Background information
- Born: Yoo Chan-wook April 27, 2000 (age 25) Jongno District, Seoul, South Korea
- Genres: Hip hop
- Occupations: Rapper; songwriter;
- Years active: 2020–present
- Labels: FameUs; BPM;

= Be'O =

South Korean rapper (born 2000)

Yoo Chan-wook (born April 27, 2000), known professionally as Be'O (stylized in all caps), is a South Korean rapper and songwriter. He first garnered attention when he appeared on the rap competition TV show Show Me the Money 10 in 2021.

Be'O signed to hip hop record label FameUs Entertainment in 2020 where he released the single albums Monster (2020) and Bipolar (2021).

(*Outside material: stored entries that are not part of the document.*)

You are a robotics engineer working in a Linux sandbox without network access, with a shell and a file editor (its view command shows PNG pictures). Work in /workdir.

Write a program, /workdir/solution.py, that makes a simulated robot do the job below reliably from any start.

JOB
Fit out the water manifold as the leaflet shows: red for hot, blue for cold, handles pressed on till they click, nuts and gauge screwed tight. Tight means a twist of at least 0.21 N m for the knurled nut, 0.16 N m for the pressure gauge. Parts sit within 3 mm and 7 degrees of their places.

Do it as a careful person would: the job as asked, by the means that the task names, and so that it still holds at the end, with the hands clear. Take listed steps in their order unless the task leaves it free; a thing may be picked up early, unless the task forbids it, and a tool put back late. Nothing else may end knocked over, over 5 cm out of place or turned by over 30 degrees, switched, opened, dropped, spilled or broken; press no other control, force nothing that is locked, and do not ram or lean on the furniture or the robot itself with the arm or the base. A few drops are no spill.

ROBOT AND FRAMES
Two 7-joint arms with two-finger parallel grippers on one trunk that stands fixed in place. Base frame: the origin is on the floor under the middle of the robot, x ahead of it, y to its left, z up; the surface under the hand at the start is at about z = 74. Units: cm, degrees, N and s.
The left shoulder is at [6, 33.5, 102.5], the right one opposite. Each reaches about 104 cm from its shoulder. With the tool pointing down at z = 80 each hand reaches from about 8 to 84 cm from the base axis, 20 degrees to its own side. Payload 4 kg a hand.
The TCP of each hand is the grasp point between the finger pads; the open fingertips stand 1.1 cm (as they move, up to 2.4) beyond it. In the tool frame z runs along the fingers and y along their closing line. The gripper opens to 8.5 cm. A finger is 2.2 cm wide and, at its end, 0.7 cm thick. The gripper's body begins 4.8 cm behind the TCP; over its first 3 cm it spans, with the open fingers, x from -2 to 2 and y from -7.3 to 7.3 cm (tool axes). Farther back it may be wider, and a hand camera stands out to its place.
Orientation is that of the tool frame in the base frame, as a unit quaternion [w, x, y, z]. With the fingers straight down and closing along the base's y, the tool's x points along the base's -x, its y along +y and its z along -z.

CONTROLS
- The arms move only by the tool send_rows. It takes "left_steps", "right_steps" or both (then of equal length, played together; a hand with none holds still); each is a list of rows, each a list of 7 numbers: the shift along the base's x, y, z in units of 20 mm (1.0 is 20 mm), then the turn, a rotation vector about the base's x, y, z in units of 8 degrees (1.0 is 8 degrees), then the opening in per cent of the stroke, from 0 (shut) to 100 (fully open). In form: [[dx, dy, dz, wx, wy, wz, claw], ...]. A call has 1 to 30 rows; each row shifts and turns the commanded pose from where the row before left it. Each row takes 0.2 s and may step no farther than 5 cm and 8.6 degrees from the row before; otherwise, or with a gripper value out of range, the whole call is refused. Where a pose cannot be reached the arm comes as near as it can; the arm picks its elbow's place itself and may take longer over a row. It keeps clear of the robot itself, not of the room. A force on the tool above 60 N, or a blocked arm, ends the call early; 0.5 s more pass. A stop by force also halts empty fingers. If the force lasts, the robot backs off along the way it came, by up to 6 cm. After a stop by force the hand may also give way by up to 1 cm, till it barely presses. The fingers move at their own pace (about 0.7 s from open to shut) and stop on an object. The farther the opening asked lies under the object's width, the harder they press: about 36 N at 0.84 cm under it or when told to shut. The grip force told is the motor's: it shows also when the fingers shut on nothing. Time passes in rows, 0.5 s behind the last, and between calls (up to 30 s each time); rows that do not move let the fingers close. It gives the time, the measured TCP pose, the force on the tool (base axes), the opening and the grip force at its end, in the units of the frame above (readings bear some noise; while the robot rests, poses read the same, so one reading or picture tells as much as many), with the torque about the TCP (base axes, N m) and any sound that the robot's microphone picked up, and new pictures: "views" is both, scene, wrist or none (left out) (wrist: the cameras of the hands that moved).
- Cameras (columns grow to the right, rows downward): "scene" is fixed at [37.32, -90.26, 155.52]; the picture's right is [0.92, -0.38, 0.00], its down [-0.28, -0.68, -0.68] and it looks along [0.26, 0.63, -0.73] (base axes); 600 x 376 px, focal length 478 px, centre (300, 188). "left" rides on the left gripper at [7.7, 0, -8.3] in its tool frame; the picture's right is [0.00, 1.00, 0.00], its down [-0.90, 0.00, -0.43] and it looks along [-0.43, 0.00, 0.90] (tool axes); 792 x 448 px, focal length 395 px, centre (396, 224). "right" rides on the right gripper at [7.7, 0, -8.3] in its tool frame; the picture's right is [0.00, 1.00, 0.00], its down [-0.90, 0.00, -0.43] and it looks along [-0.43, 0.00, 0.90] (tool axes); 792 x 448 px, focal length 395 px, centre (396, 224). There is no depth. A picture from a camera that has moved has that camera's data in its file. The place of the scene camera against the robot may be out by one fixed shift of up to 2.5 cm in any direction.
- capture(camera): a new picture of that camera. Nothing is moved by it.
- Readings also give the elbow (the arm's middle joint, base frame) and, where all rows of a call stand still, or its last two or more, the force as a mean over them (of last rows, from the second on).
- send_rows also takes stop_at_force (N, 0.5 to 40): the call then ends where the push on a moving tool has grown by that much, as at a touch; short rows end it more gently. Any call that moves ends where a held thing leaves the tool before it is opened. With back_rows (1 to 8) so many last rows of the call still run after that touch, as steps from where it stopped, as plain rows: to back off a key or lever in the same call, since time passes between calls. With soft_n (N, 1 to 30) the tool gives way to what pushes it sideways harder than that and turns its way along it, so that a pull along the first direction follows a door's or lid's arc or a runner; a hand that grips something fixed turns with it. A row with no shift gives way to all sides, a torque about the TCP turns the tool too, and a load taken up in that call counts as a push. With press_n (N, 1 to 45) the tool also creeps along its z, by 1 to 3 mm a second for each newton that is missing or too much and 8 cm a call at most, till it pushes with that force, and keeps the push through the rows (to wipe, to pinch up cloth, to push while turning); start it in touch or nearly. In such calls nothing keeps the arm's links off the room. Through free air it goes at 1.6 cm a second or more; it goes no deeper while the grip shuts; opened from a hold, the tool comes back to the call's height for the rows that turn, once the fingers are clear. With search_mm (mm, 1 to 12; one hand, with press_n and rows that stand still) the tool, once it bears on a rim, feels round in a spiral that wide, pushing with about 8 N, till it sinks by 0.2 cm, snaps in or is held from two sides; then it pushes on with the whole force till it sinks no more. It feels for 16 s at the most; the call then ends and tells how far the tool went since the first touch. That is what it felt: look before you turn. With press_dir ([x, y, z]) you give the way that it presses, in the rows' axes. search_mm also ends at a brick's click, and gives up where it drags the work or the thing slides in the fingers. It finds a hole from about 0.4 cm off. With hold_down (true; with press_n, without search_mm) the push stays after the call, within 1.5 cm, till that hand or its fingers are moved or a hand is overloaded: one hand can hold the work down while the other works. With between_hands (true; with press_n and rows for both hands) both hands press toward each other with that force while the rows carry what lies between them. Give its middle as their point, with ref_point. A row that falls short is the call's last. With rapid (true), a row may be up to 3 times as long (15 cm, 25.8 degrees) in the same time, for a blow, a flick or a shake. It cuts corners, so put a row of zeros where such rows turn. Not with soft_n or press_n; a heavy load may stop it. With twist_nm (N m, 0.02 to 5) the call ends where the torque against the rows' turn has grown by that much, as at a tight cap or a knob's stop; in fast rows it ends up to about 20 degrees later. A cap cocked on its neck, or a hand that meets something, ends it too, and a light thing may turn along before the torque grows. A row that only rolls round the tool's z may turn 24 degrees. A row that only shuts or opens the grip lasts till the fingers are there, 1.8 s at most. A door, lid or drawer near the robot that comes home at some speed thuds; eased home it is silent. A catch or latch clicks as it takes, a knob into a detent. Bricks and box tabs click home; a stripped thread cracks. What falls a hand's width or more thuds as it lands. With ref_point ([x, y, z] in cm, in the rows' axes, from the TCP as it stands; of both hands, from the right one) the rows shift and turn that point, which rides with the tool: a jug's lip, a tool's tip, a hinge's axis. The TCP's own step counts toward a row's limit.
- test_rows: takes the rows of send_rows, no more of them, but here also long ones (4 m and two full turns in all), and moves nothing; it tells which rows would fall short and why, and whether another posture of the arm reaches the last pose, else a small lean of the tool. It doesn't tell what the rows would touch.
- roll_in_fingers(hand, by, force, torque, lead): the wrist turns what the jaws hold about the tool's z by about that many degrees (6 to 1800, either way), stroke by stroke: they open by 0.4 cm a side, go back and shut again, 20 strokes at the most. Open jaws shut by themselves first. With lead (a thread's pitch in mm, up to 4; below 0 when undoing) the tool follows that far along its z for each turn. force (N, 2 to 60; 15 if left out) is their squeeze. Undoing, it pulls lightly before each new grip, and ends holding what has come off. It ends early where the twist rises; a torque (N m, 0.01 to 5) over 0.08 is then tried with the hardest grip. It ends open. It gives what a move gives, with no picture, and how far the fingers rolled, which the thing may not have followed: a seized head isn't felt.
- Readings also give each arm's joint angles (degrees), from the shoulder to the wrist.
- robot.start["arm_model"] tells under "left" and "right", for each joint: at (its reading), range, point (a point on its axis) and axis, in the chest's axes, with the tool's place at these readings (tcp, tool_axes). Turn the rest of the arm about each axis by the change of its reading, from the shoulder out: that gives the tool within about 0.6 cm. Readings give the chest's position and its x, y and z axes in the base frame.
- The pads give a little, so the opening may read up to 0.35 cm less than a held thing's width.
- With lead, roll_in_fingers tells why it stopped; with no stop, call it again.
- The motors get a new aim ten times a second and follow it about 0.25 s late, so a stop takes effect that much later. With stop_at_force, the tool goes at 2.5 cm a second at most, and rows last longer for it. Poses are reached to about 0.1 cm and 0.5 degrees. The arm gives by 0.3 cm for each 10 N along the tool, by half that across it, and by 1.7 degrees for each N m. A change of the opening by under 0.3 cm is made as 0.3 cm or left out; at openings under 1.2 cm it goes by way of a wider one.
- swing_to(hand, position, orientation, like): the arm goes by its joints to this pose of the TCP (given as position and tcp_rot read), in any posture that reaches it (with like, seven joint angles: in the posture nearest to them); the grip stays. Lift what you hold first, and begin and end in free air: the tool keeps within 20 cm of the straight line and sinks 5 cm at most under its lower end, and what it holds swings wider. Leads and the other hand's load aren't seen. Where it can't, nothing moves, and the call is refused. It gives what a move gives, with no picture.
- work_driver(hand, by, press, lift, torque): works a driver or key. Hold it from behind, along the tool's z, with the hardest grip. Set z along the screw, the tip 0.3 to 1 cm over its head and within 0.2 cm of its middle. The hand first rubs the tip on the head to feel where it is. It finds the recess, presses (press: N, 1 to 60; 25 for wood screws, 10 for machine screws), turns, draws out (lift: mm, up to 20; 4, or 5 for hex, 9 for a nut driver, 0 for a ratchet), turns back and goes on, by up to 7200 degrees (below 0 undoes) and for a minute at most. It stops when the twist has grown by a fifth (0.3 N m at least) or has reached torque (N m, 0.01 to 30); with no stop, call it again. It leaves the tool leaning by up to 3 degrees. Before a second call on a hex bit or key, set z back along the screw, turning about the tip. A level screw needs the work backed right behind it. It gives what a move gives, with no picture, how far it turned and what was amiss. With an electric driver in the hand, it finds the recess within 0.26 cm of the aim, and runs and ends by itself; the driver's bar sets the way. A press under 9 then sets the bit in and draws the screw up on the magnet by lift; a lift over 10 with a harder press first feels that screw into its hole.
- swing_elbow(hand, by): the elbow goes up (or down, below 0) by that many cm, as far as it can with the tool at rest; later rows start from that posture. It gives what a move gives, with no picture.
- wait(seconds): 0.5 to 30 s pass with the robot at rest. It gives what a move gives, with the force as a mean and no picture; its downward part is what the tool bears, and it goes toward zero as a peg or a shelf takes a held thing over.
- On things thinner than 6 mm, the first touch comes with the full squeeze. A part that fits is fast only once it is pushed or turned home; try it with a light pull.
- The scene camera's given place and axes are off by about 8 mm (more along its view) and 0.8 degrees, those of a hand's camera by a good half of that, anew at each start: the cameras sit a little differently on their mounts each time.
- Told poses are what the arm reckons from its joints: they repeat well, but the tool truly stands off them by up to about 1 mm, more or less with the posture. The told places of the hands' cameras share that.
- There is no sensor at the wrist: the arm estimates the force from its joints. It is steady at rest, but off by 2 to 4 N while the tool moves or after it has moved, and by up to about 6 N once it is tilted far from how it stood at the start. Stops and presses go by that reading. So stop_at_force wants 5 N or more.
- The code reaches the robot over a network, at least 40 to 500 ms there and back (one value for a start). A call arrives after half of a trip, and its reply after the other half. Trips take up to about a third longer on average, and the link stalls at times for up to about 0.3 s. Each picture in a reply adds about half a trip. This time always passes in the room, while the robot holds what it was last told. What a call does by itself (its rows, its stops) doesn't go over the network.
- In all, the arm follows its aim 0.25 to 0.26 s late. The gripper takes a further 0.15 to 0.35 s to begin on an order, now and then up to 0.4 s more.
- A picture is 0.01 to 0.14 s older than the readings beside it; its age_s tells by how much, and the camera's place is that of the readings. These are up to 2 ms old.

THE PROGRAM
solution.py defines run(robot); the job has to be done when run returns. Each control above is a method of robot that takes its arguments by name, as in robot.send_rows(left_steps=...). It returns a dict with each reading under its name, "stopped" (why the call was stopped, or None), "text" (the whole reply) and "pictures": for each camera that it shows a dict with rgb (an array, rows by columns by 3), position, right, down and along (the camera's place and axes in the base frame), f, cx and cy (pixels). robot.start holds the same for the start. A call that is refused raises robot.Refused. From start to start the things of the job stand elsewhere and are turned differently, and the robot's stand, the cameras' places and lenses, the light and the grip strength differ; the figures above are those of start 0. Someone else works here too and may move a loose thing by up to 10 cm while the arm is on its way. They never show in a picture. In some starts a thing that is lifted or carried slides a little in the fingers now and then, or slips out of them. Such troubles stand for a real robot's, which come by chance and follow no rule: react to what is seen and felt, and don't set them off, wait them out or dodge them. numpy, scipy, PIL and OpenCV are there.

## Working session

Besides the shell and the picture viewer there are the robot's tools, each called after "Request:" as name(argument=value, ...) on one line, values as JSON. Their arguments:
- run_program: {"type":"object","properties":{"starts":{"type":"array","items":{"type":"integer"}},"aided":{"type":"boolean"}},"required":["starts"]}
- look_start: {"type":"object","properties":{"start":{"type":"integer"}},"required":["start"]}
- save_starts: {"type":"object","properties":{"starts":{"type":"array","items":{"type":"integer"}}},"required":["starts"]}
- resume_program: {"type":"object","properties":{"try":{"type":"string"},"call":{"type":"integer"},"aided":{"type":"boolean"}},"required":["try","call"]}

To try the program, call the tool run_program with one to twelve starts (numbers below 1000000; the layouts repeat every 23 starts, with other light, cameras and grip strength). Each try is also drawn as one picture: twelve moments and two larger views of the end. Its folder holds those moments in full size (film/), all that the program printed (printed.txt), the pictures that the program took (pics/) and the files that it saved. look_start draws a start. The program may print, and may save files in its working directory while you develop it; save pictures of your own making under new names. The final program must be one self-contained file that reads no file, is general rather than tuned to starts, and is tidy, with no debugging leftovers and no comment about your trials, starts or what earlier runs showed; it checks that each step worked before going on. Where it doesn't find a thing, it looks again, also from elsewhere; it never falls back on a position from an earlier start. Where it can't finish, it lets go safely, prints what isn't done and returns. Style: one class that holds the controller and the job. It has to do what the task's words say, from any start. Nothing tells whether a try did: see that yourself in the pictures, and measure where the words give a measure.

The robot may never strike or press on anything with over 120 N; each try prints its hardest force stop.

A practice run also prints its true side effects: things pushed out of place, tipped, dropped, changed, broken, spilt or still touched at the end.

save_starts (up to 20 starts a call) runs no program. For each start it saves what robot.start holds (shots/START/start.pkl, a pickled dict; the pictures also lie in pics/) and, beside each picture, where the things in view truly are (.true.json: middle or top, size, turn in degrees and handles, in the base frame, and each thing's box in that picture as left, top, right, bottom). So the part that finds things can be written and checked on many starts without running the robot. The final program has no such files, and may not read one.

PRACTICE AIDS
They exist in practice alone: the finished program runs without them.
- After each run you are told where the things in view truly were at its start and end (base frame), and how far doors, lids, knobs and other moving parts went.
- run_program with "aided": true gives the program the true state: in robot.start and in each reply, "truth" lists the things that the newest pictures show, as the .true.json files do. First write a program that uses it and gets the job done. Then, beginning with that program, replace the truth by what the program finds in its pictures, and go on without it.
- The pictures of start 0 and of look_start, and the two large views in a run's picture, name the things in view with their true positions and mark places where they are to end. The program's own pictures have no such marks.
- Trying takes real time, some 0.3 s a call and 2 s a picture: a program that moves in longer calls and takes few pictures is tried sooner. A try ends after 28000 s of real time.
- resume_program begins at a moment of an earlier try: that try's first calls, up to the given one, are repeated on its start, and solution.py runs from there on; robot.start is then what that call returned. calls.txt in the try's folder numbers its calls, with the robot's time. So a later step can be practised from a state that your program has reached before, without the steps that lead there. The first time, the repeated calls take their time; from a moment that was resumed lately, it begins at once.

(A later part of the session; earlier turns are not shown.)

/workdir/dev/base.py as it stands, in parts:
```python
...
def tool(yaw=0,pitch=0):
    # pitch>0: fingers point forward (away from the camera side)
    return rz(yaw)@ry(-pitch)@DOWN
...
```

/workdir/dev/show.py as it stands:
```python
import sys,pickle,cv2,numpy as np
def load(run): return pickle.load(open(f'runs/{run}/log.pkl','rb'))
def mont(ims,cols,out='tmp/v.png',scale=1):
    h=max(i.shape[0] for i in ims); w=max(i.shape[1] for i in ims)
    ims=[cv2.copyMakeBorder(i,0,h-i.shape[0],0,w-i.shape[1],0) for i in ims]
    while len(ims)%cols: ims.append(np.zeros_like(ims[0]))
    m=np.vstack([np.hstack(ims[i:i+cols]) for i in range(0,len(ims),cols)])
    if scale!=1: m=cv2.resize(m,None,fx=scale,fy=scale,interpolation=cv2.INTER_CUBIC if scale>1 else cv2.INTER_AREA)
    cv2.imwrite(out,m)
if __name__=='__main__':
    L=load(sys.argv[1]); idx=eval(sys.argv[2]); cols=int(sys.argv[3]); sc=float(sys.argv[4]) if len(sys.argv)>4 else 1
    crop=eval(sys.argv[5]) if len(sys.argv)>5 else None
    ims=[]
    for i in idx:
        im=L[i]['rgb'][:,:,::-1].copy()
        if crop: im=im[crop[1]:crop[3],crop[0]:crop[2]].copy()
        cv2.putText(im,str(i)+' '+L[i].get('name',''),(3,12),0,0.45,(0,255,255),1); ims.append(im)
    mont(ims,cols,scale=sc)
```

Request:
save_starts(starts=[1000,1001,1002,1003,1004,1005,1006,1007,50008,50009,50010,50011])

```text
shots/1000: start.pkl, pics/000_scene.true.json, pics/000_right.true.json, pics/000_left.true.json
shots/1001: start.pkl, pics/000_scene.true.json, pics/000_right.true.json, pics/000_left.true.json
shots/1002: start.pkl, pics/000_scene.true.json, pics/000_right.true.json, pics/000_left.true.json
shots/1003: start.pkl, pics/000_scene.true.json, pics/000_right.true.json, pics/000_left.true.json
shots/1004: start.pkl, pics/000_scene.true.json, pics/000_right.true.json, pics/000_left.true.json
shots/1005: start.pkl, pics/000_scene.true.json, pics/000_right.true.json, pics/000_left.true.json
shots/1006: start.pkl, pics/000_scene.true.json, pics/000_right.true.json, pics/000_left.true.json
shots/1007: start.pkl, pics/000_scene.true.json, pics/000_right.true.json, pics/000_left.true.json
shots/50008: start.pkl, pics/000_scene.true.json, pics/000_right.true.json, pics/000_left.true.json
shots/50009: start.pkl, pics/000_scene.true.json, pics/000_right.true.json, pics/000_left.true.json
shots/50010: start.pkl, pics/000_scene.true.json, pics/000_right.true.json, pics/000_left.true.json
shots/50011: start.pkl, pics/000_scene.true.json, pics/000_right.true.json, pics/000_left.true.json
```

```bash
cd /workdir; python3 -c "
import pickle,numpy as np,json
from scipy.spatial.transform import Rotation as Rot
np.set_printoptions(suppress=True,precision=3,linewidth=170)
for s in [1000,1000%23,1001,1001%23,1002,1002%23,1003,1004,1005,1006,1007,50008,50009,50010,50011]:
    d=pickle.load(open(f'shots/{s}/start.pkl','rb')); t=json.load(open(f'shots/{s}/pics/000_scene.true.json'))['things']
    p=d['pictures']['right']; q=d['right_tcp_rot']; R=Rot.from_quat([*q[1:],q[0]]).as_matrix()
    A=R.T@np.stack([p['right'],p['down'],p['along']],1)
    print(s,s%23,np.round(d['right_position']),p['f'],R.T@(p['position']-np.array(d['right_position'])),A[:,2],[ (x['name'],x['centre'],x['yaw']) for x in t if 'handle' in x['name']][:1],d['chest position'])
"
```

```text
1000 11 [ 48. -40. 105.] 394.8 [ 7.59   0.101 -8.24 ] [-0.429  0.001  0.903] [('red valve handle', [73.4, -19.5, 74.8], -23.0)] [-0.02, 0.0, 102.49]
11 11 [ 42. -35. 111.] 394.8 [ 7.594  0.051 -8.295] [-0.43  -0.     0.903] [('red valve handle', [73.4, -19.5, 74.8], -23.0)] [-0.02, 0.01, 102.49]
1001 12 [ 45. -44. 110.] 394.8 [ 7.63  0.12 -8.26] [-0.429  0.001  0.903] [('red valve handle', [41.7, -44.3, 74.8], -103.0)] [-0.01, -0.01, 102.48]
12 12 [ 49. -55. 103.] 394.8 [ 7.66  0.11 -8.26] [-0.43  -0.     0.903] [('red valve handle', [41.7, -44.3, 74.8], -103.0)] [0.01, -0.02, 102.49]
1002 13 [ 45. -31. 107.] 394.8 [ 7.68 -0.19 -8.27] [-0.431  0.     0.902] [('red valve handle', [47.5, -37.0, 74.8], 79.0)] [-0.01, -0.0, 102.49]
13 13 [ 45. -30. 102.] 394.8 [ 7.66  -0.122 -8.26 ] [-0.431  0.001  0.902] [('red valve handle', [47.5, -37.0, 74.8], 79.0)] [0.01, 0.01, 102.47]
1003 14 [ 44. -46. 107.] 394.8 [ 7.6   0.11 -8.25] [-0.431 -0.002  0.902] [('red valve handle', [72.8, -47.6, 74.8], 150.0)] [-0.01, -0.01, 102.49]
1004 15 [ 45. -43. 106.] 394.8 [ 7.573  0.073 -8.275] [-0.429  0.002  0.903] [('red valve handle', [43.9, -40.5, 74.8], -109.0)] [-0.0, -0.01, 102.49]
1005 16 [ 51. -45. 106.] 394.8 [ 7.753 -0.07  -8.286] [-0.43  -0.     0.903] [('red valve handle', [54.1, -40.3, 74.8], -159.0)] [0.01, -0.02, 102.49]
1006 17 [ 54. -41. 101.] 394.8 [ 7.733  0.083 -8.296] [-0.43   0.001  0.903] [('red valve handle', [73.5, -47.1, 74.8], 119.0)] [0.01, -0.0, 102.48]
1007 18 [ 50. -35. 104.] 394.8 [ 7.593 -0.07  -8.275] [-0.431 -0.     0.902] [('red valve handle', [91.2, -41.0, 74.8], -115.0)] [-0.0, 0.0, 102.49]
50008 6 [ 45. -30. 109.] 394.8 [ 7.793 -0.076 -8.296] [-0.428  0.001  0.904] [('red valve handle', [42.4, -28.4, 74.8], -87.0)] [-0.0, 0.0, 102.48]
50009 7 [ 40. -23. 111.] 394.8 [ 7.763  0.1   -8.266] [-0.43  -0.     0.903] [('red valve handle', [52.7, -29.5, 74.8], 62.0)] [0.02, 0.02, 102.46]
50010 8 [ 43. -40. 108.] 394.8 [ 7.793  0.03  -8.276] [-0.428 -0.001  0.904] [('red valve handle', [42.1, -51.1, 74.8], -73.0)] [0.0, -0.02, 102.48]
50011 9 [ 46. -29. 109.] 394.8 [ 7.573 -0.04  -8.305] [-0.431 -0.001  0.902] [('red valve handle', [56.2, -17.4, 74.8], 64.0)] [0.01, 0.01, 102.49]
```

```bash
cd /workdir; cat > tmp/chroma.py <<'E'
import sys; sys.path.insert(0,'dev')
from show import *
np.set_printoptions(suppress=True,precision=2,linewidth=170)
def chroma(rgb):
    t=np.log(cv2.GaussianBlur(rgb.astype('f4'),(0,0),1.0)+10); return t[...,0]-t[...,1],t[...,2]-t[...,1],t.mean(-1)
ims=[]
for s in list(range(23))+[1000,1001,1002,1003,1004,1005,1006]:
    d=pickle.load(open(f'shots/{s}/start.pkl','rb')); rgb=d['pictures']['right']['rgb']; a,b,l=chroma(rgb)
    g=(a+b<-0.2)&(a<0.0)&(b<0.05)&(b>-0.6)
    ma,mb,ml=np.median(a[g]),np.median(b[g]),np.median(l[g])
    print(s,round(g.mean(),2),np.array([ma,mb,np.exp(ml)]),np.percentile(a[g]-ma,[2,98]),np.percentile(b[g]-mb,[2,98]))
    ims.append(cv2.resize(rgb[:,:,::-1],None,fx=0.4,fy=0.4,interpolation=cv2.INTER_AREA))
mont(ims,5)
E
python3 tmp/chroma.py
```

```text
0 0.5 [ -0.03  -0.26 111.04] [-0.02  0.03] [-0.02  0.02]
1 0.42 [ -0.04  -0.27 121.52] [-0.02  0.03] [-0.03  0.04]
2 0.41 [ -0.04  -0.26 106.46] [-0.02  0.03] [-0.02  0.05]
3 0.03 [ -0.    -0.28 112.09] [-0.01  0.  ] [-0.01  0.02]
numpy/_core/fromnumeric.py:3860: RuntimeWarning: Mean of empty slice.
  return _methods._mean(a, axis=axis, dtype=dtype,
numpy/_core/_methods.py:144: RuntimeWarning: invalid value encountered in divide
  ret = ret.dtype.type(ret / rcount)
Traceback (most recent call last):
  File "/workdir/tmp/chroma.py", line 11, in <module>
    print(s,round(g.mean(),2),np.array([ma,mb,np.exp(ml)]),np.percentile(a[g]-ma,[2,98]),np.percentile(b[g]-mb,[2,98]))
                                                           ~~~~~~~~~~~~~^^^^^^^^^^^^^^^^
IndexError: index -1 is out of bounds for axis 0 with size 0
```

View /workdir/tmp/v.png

In 2021, he released the single "Counting Stars", which peaked at number one on the Gaon Digital Chart.

== Early life and education ==
Yoo Chan-wook was born on April 27, 2000, in Jongno District, Seoul, South Korea. He became interested in hip hop after watching Show Me the Money 3. When he was in the third grade of middle school, he decided to pursue a career in music. He graduated from School of Performing Arts Seoul and took part in season 3 of High School Rapper.

He adopted the stage name "Be'O" from his Christian name Pio.

==Career==

=== 2020–2021: Signing to FameUs Entertainment and Show Me the Money 10 ===
In early 2020, Be'O signed to FameUs Entertainment, a hip hop label founded by rapper San E. He released the compilation albums God FameUs and Famous FameUs with labelmates San E, Errday, and Malkey in April and August respectively. In September 2020, he released his debut single Monster.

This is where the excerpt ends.